The real "light-bringers," however, reveal themselves by their innate characteristics: Are they compassionate individuals, humanitarians first and foremost? The fire of spiritual genius works a magic upon receptive people. World teachers have always said it is useless to look outside ourselves for the light; we should look within. Hui Nēng, the Sixth Patriarch of Chinese Ch'an, told a disciple who had asked him for additional instruction: "If you turn your light inward you will find what is esoteric — within you."
If one wishes to follow certain practices
in order to reach the Buddha [outside],
I do not know where he can expect to find
the real Buddha.
If one can in his own mind see the real Buddha
That will bring about his realization of Buddhahood.
He who does not seek the real Buddha in himself
but seeks him outside,
Is surely a man of great delusion.
What, then, is the need for spiritual teachers or prophets if within ourselves is the goal of evolution and the road to reach it? We need reminders that we are more than our physical selves; that, as with everything else in the cosmos, we are ensouled. From time to time enlightened individuals have re-sounded the gong that was struck far back in the night of time when human beings first became selfconscious. The effect of this was an enflamement that began with the compassionate sharing of mind-fire by godlike beings who, it has been said, engendered in each of us an image of the "ground plan" of the consciousness-side of the universe. But immersion in the material as pect of earth life dims the tones and overtones of the primeval truths, and so with each age the gong is struck anew, evoking echoes of the vibration that still thrills through the cosmos.

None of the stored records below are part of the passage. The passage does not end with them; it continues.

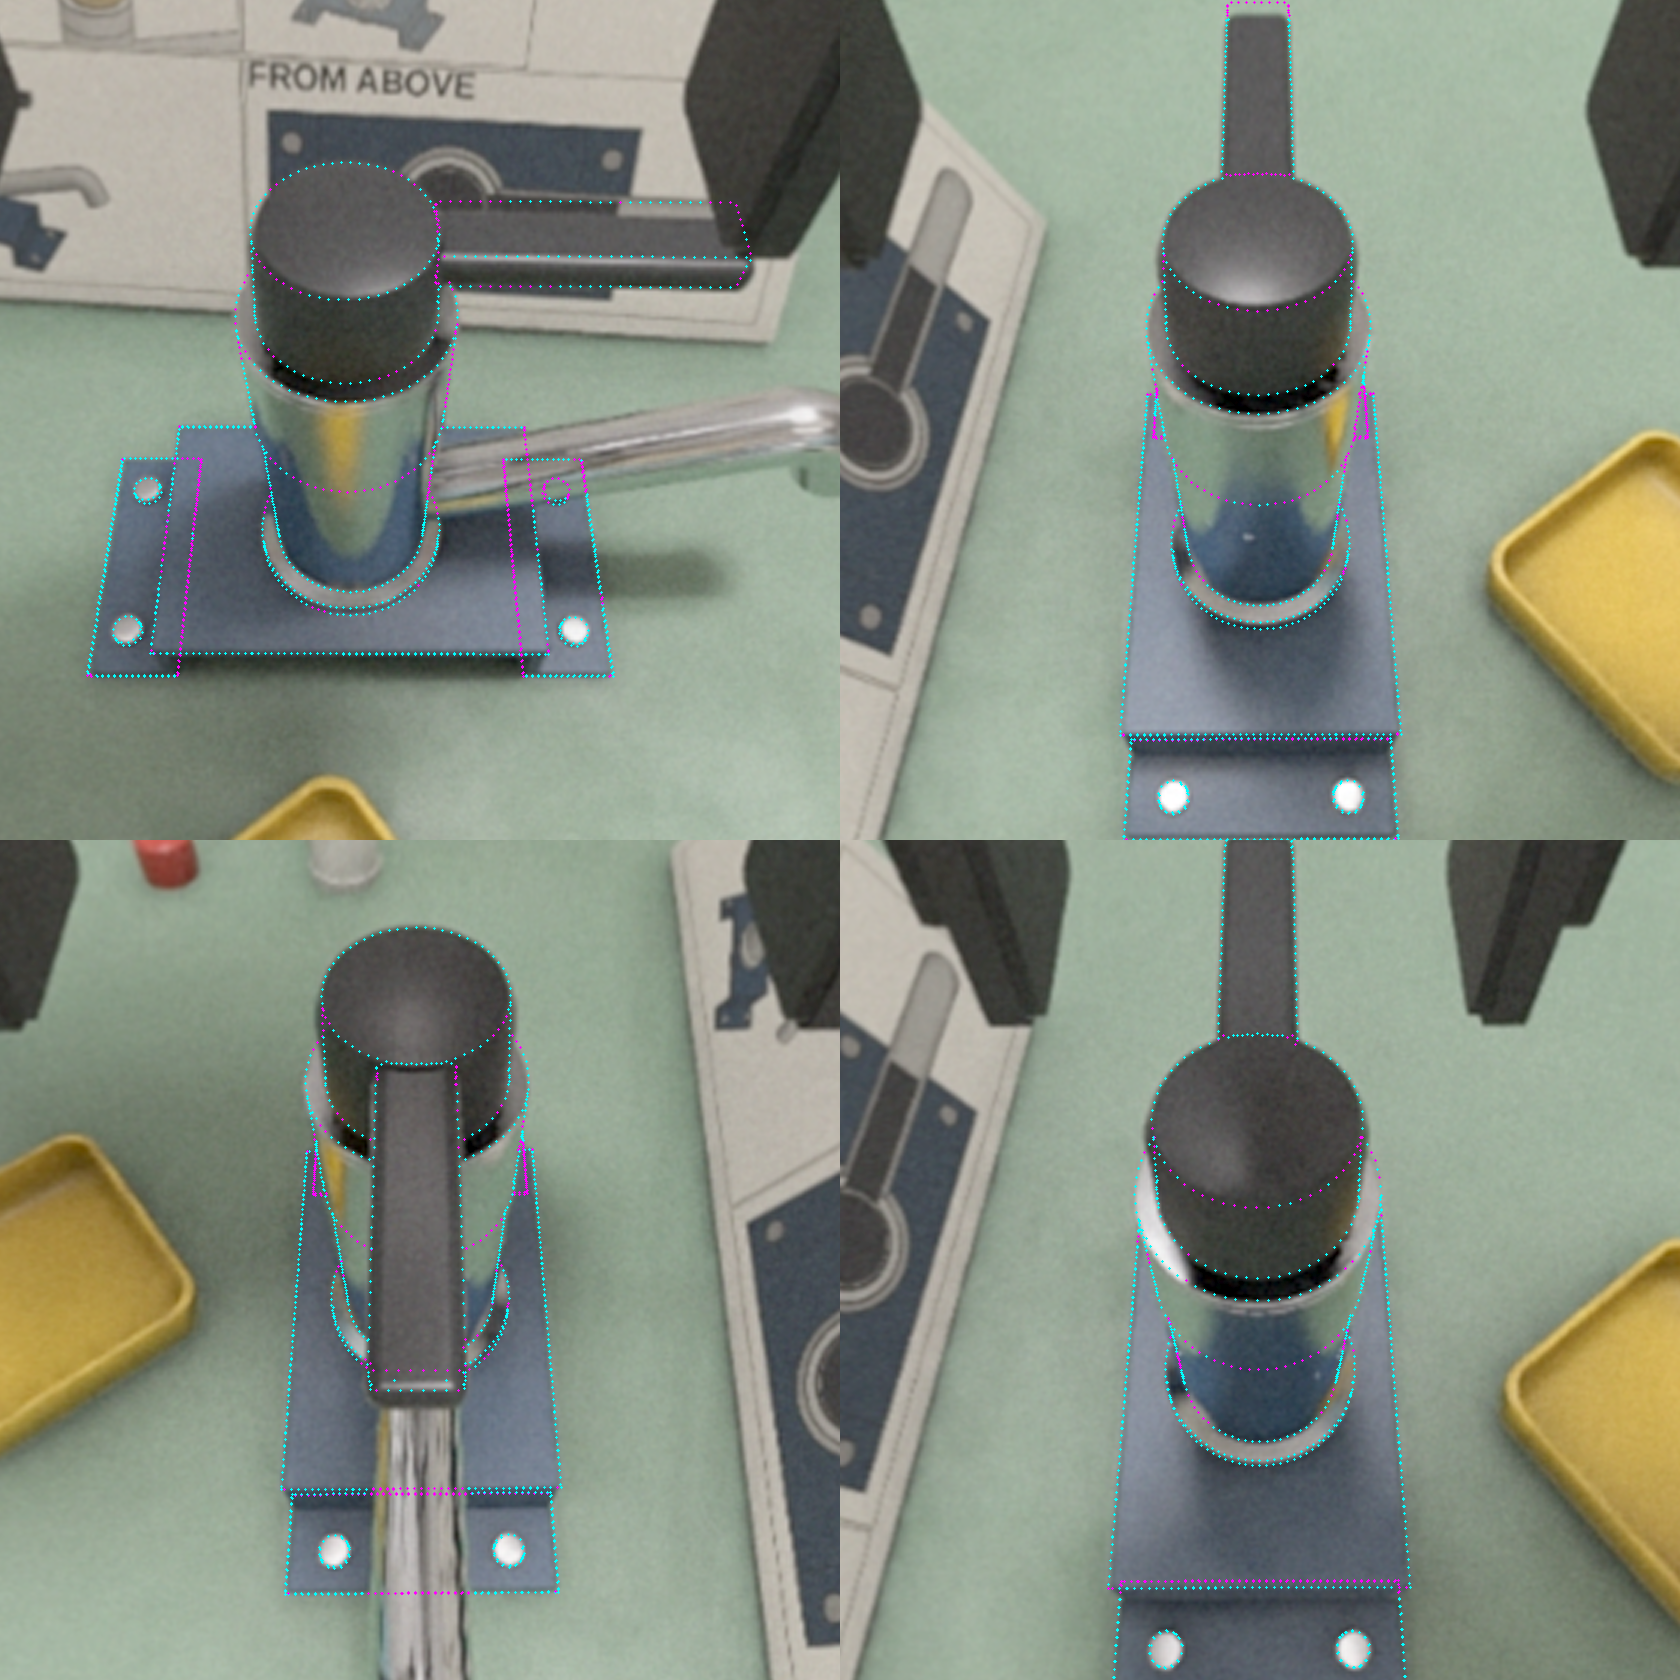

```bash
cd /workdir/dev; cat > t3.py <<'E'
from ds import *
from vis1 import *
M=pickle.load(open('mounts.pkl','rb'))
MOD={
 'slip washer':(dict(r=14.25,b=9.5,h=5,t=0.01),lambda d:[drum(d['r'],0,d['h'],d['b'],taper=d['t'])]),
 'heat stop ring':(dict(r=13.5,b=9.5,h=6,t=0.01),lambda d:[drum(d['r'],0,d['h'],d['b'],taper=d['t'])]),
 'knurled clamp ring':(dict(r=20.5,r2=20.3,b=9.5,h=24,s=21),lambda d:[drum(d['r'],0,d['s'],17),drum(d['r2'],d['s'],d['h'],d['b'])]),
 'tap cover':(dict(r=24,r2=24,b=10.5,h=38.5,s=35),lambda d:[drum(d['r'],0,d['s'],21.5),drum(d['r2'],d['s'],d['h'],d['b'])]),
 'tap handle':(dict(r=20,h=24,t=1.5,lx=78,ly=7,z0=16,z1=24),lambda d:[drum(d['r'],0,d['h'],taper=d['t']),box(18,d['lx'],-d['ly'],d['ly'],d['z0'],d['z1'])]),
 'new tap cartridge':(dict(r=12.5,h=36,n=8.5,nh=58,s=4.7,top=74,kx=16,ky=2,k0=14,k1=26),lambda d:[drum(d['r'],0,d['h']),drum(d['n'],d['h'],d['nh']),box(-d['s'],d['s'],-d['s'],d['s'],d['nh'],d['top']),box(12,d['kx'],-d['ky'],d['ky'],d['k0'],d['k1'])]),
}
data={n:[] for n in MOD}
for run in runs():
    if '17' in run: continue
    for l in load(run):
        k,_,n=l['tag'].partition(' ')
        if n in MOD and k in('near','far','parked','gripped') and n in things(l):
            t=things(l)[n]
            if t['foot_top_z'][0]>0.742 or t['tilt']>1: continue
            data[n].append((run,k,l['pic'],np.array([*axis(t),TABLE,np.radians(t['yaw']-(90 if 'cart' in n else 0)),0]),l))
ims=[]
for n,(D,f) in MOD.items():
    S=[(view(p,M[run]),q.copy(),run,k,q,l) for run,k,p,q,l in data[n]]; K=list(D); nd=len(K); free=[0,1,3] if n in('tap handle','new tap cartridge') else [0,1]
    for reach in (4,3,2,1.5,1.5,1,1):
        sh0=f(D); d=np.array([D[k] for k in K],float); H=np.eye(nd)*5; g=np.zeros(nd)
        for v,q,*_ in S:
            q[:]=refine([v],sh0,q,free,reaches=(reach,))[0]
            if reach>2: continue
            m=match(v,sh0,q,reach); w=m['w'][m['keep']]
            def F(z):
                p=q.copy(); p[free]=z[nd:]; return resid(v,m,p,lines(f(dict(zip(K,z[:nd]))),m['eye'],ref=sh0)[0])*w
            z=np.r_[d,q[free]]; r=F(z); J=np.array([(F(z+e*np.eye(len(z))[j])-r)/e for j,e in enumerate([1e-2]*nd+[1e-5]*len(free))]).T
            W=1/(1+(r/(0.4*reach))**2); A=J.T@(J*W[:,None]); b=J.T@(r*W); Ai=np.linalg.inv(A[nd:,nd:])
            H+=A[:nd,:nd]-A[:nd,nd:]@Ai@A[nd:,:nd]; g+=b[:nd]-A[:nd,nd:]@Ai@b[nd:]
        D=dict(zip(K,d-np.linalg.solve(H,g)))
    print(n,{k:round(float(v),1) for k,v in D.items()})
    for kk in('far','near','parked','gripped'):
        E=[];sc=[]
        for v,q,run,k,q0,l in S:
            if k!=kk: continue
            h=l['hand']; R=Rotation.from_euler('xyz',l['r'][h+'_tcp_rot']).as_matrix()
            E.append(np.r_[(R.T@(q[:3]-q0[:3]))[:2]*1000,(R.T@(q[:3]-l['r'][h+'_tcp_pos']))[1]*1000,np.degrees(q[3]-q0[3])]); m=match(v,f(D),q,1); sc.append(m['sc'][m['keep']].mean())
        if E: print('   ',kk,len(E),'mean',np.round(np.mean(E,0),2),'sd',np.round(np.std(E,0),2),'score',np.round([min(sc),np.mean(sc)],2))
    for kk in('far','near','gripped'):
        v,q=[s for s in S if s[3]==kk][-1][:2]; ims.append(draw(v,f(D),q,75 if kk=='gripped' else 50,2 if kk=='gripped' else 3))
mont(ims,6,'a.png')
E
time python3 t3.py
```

No one can live alone, for we are all bound together more intimately than we realize. Perhaps what we need most in our pursuit of an understanding of truth, is a hunger for it, conviction, and commitment. If we but try to find the thread that leads out of the labyrinth of illusions in our daily lives, the attempt will achieve more than can be imagined. Those who have indeed achieved, the perfected individuals whose very presence profoundly affected all within their influence, were notably unselfish. The status-seeking that originates in egoism had disappeared from their nature long before they played their role on the world stage. All that is needed to follow the path to which they point is to be virtuous and emulate their commitment to their fellow human beings.